I don’t disagree that the graphics could and probably should have been better. I do disagree with the idea that it’s anything more than a minor annoyance with no meaningful impact on the game.

However, regardless of what I think about it, my point was that at this point in the franchise, Gamefreak, the Pokemon Company, and Nintendo have demonstrated repeatedly since the very first game that optimization, stability, graphical fidelity, and any semblance of good development practices are not something they’re willing to commit to. Expecting that to change at this point is unreasonable and continuing to complain about it is demonstrably unproductive and just introduces pointless negativity into the pokemon community.

caseofthematts,

Until Sword and Shield, the games weren’t known to be ugly, buggy messes. People have, and continue to, praise the 2D pixel art of previous generations. Sun and Moon is an odd middle ground as some people started to not like the 3D direction, but thought it’d improve on a more powerful console, like the Switch. I don’t think it’s correct saying this is a staple of pokemon games. It’s a staple of modern pokemon games, which I absolutely disagree about the last 2 entries being the best. Far from it.

CrazyLikeGollum,

I was more thinking of the N64 and GameCube games (Stadium 1&2, Colloseum, and XD Gale of Darkness) when referencing older games with poor graphics specifically. All four of those games were graphically inferior to other titles on the same consoles.

However, every single release has been plagued by bugs that can result in completely corrupted save data, softlocks, and a wide variety of other unexpected behaviors. Major examples being MissingNo and the other glitch pokemon, bad eggs, a wide variety of exploitable, but potentially save corrupting bugs like the infinite item glitches in gens 1-3, and a whole host of bugs that break how moves are supposed to work in battle.

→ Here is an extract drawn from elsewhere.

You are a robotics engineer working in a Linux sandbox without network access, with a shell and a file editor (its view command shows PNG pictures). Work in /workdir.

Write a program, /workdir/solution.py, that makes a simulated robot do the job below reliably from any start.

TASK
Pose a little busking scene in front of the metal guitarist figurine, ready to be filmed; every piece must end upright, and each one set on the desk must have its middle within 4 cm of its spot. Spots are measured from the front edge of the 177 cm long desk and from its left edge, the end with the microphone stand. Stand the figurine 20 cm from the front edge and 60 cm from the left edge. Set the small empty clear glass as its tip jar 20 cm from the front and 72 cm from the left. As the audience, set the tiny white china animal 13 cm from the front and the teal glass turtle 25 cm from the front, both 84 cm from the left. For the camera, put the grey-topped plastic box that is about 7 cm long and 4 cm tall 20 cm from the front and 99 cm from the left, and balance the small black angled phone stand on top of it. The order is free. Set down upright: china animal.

Hell, shinies were originally a graphical bug in gen 2.

Caesium, do games w Pokemon Legends Z-A's visuals aren't "great" say former Nintendo marketing leads, but hope Switch 2 could allow Game Freak to "go back to the drawing board"

Maybe Game Freak shouldn’t be the guys making Pokémon anymore

echodot,

Have they discovered terrain yet, or is the landscape still a flat plane?